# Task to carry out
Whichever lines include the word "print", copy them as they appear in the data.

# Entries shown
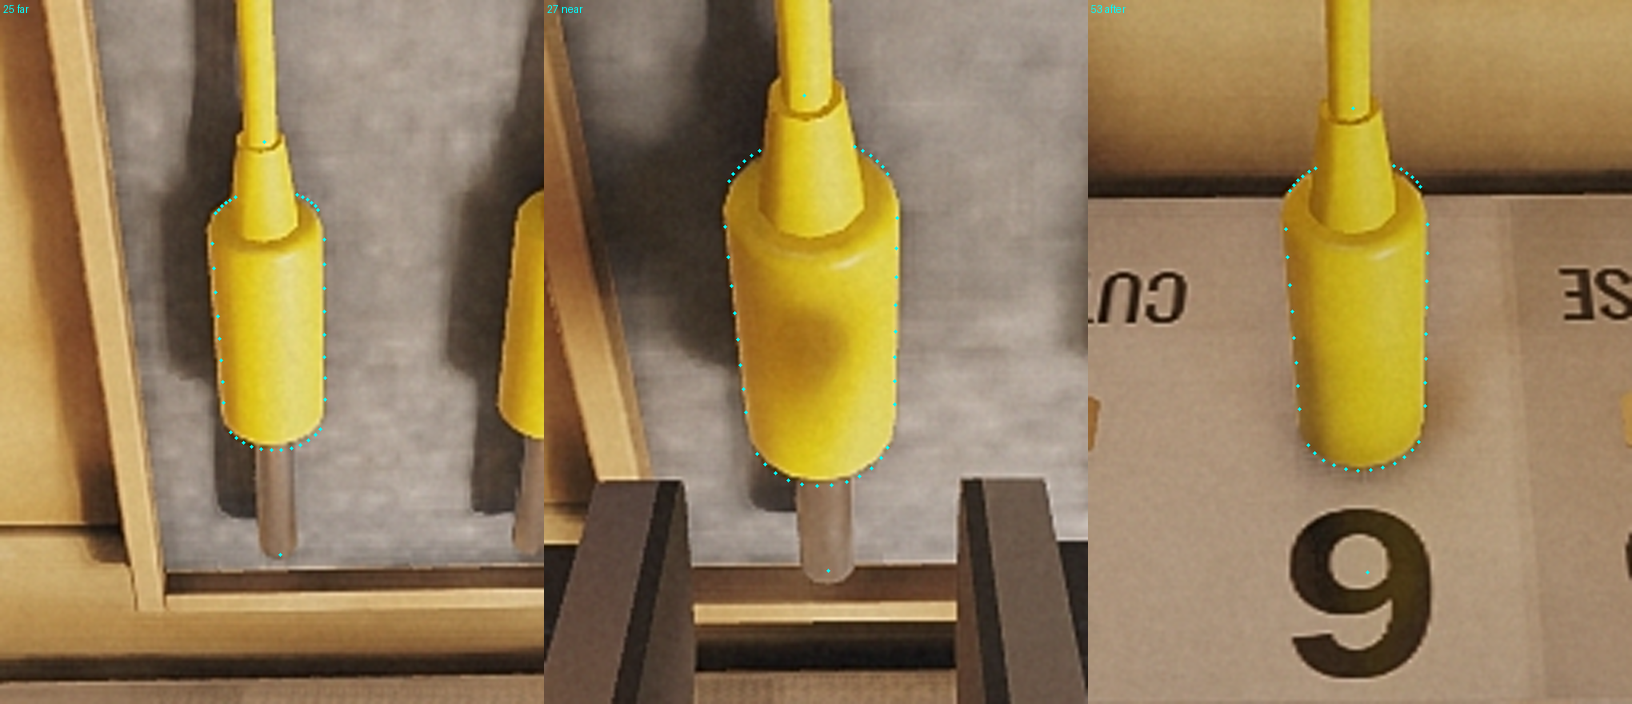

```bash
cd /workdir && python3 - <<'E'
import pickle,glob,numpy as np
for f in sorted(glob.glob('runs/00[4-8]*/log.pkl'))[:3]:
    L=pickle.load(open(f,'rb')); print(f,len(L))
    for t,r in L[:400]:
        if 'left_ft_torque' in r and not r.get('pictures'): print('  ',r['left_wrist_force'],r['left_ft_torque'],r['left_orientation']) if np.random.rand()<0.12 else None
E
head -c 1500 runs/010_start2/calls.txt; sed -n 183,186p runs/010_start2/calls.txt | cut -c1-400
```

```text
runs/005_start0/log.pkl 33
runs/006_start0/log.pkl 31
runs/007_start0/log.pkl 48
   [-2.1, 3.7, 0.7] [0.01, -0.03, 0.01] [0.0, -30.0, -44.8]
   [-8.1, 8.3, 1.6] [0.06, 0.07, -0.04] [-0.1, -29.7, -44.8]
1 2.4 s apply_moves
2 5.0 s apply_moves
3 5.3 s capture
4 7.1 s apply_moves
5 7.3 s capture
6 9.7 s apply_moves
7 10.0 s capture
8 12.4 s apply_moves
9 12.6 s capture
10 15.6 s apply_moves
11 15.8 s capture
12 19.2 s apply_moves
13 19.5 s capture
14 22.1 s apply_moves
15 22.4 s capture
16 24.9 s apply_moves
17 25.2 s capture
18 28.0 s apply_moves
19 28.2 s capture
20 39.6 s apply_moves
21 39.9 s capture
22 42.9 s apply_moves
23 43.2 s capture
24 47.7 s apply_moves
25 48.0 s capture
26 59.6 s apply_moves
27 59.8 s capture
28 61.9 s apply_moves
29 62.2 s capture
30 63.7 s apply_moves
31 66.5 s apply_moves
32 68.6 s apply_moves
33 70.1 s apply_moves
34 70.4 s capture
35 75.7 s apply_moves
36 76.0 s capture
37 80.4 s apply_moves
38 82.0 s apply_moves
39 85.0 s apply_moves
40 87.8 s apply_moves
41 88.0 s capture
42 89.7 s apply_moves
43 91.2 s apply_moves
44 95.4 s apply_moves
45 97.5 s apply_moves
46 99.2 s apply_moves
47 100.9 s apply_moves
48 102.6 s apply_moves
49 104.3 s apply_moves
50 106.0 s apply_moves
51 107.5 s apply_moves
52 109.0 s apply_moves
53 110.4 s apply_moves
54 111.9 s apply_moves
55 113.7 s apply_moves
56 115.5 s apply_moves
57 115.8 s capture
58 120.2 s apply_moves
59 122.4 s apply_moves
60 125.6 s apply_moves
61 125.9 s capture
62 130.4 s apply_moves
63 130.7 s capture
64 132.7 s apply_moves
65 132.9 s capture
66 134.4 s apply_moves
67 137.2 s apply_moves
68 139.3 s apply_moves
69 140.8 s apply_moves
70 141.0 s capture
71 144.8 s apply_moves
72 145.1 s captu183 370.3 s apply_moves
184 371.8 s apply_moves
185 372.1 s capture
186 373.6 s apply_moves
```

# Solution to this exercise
    L=pickle.load(open(f,'rb')); print(f,len(L))
        if 'left_ft_torque' in r and not r.get('pictures'): print('  ',r['left_wrist_force'],r['left_ft_torque'],r['left_orientation']) if np.random.rand()<0.12 else None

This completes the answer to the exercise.